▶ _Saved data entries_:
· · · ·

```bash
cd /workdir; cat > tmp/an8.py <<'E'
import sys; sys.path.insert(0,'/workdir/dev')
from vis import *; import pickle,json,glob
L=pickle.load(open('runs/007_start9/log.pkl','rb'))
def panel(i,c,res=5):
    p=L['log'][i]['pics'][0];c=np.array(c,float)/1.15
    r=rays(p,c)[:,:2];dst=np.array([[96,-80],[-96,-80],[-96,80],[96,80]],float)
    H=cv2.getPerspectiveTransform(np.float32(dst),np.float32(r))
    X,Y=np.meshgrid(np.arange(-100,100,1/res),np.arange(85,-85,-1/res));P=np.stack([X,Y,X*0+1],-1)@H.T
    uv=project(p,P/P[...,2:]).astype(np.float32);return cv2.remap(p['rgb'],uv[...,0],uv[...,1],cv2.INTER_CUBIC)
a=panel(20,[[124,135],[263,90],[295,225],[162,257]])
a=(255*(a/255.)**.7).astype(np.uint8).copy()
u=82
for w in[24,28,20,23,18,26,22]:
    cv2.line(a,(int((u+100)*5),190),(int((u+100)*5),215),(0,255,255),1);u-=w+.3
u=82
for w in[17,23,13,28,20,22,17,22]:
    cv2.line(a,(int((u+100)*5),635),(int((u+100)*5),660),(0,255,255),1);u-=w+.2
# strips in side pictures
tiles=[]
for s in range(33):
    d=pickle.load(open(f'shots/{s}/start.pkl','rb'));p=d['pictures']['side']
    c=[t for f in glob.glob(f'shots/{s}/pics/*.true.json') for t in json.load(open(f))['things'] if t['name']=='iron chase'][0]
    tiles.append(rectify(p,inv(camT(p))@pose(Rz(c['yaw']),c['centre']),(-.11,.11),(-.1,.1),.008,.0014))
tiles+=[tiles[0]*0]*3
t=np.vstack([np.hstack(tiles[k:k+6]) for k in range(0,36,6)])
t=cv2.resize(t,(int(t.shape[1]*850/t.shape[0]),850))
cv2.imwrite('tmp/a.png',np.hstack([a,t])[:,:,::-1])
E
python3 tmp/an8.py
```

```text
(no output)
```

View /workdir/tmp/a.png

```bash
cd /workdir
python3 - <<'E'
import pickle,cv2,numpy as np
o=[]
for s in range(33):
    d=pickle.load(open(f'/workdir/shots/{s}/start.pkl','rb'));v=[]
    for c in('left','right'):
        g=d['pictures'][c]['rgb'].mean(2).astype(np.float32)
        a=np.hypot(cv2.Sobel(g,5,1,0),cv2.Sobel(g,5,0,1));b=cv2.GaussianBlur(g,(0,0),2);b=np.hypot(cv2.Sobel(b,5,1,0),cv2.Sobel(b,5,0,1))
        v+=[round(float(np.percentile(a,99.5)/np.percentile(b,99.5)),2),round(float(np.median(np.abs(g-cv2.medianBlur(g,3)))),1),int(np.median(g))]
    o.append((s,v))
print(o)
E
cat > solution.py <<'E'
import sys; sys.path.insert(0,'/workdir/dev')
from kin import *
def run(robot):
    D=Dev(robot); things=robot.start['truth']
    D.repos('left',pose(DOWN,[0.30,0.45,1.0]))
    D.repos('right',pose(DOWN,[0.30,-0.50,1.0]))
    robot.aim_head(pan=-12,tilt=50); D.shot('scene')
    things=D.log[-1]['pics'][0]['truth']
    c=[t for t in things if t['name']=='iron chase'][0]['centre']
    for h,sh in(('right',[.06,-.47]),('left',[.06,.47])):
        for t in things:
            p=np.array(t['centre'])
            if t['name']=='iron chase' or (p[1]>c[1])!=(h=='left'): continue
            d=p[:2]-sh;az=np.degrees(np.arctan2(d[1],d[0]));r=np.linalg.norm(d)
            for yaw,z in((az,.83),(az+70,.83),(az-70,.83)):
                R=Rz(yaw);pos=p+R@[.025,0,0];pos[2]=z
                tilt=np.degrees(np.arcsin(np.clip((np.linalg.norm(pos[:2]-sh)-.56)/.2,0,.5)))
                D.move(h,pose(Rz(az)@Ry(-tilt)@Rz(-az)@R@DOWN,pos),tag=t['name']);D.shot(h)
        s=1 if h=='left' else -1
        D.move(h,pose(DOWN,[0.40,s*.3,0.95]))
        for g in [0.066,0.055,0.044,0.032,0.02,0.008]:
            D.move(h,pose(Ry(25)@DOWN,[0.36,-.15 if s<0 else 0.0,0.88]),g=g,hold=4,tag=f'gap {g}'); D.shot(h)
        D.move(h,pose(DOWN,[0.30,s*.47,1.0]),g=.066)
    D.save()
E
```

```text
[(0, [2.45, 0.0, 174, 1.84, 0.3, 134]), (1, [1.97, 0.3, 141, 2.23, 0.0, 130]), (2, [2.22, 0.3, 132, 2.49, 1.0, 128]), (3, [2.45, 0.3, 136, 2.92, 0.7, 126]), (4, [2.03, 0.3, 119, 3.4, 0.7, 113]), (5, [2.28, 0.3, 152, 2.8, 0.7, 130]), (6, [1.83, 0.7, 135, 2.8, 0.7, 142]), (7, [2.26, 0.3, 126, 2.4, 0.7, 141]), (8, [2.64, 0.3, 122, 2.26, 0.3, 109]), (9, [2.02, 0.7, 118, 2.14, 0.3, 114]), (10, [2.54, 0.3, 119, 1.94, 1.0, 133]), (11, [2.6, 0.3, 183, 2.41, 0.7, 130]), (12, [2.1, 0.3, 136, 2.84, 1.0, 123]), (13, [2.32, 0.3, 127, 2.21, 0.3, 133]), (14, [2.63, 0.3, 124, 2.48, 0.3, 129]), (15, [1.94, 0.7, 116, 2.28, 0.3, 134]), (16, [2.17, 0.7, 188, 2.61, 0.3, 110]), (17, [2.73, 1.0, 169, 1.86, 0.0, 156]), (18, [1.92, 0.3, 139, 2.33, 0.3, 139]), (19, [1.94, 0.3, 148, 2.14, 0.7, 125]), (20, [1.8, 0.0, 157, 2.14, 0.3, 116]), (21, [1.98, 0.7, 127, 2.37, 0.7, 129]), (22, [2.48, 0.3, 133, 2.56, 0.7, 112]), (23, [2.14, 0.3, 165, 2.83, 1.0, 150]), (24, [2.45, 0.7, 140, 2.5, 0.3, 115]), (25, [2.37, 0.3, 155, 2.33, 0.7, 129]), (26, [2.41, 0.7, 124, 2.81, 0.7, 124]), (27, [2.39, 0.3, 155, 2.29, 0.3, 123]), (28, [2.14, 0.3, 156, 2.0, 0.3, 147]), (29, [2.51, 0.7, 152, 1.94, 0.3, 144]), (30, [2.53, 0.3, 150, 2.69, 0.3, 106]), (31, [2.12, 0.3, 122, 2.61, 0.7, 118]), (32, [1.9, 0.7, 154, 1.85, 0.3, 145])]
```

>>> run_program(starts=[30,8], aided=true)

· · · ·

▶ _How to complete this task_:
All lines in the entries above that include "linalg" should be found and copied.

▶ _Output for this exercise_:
            d=p[:2]-sh;az=np.degrees(np.arctan2(d[1],d[0]));r=np.linalg.norm(d)
                tilt=np.degrees(np.arcsin(np.clip((np.linalg.norm(pos[:2]-sh)-.56)/.2,0,.5)))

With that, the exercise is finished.